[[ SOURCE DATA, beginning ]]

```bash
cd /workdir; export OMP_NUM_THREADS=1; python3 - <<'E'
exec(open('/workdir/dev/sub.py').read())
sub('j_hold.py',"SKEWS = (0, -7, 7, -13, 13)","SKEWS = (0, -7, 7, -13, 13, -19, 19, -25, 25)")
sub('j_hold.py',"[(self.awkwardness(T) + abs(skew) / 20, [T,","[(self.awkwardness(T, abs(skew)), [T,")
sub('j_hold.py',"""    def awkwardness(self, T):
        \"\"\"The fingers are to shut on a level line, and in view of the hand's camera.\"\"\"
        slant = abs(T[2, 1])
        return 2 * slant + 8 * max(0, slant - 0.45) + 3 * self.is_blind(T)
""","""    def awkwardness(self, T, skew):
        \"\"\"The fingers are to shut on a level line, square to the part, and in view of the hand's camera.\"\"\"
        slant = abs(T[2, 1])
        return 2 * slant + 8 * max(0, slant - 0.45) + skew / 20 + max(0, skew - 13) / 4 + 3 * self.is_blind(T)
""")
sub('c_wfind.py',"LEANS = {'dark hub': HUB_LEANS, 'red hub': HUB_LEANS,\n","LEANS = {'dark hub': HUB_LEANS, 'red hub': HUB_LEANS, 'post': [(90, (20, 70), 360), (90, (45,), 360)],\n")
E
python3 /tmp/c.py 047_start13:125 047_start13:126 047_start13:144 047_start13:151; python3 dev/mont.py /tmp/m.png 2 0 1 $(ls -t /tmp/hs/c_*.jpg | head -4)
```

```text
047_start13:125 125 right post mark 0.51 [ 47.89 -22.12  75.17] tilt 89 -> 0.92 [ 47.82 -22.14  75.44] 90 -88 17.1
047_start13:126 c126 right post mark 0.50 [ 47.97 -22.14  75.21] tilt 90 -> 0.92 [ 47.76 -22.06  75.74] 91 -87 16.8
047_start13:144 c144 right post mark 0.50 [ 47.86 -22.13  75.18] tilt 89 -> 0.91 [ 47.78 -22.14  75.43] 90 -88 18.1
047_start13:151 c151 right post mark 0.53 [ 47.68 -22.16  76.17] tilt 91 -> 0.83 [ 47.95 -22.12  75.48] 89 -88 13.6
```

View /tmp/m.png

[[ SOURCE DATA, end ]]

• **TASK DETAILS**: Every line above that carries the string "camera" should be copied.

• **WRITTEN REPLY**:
        \"\"\"The fingers are to shut on a level line, and in view of the hand's camera.\"\"\"
        \"\"\"The fingers are to shut on a level line, square to the part, and in view of the hand's camera.\"\"\"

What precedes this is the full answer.